One focus of the network has been on the evolution of neurons and nervous systems. Based on extensive scRNA-seq and in situ sequencing data, we established a cell type atlas of the sea lamprey brain. By comparing this dataset to neural data from other vertebrates we revealed an ancestral vertebrate cell type complement. We also looked into the nervous systems of invertebrate species. We used scRNA-seq to unravel the neuronal diversity in sea urchin larva. We found that a subset of the sea urchin neurons show genetic similarities with vertebrate endocrine pancreatic cells, suggesting a common evolutionary origin. For the marine annelid Platynereis, we found that the mushroom bodies have sensory properties and that they resemble the vertebrate telencephalon by molecular anatomy. We have also characterized the ciliomotor neuron type in Platynereis by combining single-cell atlas analysis and functional studies. We explored the diversity of the neuronal populations in cnidarians by looking into a single cell atlas of the Clytia hemisphaerica adult medusa, we found a higher level of differentiated neural cell types than previously described. We have also characterized neuron diversity in the arthropod clade, which was assessed by doing sc-RNAseq in the spider Parasteatoda tepidariorum. We profiled embryos at a developmental stage marked by the beginning of brain differentiation and found nervous system-patterning genes that had never been described in spiders before. Altogether, this pioneering work opens up for exploring the diversification of neurons and nervous systems during evolution.

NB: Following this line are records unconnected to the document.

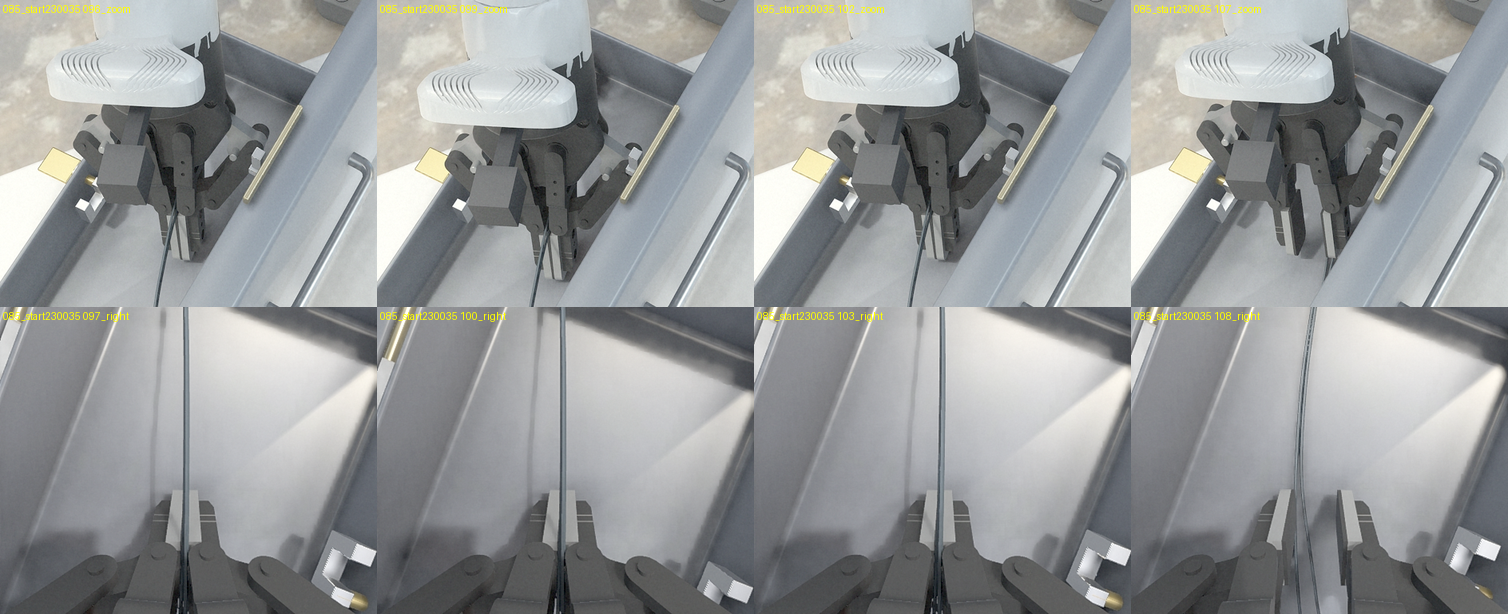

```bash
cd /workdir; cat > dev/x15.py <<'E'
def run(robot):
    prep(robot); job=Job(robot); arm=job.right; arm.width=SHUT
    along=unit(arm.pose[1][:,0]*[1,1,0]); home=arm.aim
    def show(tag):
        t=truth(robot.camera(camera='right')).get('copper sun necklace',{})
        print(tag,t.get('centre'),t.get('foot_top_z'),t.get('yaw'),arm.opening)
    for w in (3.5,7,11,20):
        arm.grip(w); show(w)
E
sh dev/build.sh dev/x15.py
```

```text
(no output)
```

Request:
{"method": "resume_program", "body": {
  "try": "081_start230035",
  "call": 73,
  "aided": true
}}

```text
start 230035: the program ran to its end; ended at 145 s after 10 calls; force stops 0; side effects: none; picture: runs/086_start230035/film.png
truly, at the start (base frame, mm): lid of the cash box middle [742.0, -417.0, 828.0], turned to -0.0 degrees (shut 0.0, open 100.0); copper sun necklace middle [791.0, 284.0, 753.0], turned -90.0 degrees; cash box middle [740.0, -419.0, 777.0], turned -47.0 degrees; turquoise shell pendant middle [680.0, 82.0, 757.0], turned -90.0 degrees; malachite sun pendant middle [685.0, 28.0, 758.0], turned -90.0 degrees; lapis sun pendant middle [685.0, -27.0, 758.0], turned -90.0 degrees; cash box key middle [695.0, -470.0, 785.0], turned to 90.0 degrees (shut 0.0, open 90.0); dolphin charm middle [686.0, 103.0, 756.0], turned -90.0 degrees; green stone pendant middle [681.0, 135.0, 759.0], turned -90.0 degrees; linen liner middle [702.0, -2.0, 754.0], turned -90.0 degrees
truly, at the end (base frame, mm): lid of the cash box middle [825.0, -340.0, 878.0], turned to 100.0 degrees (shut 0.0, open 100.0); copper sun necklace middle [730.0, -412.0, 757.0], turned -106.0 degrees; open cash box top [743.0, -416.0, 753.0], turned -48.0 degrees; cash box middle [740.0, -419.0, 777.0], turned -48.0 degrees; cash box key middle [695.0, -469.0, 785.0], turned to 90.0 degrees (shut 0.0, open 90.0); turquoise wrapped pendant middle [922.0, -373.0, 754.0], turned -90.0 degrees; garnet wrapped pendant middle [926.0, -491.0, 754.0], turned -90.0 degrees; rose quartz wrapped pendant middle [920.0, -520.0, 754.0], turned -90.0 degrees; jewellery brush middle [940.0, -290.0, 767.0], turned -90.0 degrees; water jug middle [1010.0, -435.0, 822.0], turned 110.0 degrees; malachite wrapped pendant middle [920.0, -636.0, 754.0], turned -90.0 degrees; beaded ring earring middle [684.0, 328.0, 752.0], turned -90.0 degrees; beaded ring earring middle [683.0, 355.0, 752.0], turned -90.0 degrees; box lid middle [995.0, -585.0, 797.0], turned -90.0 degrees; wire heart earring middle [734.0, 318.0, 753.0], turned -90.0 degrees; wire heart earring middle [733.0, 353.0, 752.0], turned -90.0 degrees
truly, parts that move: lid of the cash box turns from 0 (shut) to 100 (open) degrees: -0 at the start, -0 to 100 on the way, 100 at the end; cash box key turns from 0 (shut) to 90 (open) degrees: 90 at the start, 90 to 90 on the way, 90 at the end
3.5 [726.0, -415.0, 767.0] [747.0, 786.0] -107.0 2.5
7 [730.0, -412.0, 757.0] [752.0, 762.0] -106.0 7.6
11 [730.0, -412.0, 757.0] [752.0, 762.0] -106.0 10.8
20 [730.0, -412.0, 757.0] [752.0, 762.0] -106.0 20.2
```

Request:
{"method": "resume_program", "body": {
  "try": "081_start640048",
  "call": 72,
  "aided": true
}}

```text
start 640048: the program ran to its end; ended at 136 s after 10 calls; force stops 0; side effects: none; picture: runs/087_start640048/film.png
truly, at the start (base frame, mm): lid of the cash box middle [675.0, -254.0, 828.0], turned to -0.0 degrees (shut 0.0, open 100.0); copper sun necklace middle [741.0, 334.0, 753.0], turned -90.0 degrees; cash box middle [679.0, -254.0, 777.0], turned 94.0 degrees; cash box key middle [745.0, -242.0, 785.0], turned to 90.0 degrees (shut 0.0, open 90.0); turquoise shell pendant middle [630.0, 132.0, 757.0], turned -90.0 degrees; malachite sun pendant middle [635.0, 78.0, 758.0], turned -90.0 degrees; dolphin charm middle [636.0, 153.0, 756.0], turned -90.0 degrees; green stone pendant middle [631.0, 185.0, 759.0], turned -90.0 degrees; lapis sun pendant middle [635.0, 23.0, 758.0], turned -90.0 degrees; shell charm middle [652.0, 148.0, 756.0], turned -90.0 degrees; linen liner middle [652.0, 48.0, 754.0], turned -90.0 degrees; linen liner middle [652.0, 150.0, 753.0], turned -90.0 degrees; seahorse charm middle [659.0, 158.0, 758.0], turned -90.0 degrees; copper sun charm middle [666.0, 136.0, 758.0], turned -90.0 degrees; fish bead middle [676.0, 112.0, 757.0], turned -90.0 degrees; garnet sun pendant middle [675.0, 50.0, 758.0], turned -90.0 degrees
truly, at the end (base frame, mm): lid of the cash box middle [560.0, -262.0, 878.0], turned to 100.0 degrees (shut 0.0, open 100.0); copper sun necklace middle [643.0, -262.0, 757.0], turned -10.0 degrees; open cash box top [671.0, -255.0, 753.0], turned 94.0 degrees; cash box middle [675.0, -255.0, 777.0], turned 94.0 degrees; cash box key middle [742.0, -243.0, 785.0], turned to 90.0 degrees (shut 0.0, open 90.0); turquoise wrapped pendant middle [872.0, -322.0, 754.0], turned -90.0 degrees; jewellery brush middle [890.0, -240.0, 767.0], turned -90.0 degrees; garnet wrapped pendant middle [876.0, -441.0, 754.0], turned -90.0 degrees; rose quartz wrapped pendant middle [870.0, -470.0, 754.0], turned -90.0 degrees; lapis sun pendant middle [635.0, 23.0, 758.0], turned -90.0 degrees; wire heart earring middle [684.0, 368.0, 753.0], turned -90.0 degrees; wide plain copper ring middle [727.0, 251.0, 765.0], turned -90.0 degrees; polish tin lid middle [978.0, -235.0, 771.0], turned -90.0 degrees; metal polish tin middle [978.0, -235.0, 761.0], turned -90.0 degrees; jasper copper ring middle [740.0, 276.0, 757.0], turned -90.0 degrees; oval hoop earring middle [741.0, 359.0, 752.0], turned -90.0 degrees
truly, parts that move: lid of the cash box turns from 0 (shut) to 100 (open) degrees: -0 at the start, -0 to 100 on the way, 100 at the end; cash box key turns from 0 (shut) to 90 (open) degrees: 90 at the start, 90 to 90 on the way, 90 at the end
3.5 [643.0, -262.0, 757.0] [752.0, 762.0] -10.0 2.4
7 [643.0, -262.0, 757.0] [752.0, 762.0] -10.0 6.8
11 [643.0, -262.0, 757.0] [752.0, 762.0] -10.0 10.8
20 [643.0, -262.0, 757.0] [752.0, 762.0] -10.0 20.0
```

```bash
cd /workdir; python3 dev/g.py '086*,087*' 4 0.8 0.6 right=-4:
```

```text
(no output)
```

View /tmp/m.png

Another focus has been on regeneration. We examined the fidelity of Parhyale hawaiensis leg regeneration. We found that regenerated legs are precise replicates. Single-nuclei RNA seq showed that regenerated and uninjured legs are indistinguishable in terms of cell type composition. Also, by comparing the global transcriptional dynamics of leg regeneration and development in Parhyale we showed that these two processes show distinct temporal profiles of gene expression. Related to this, we investigated the role of piRNAs and PIWI proteins in stem cell maintenance, differentiation and cancer. We developed a bioinformatics tool to identify and annotate somatic piRNAs and used it to identify the piRNA complement in: sea urchin P. lividus embryos, differentiating cardiomyocytes and in colon-rectal cancer (CRC) cell lines. Also, we have characterized the activity of the PIWI/piRNA pathway in CRC cells and found that it may contribute to the establishment and/or maintenance of clinicopathological features of colon cancer.
In addition, we were interested in the life cycle of marine invertebrates and how the cell type complements change between larval and adult stages. We generated single cell expression atlases of different developmental stages in diverse organisms and defined stage-specific and common cell types. For the planula and medusa stages in Clytia hemisphaerica we found both: cells, with unique transcriptional programs, and cell types with conserved gene expression programs between both stages. We could detect shared elements in the transcriptional signature between neural cells and mature nematocytes, allowing us to propose evolutionary scenarios about their emergence. Also, intending to reconstruct the evolution of the neural and secretory cell types at the aboral end of the cnidarian planula larva, we compared Clytia and the stony coral Pocillopora acuta. Also, we aimed to identify potential homologous cellular lineages in two species of Lophotrochozoan larvae.
The results of our research were published in high-impact peer-reviewed scientific journals and were presented at prestigious international conferences. Also, we organized several outreach activities to disseminate the results of our research to the general public.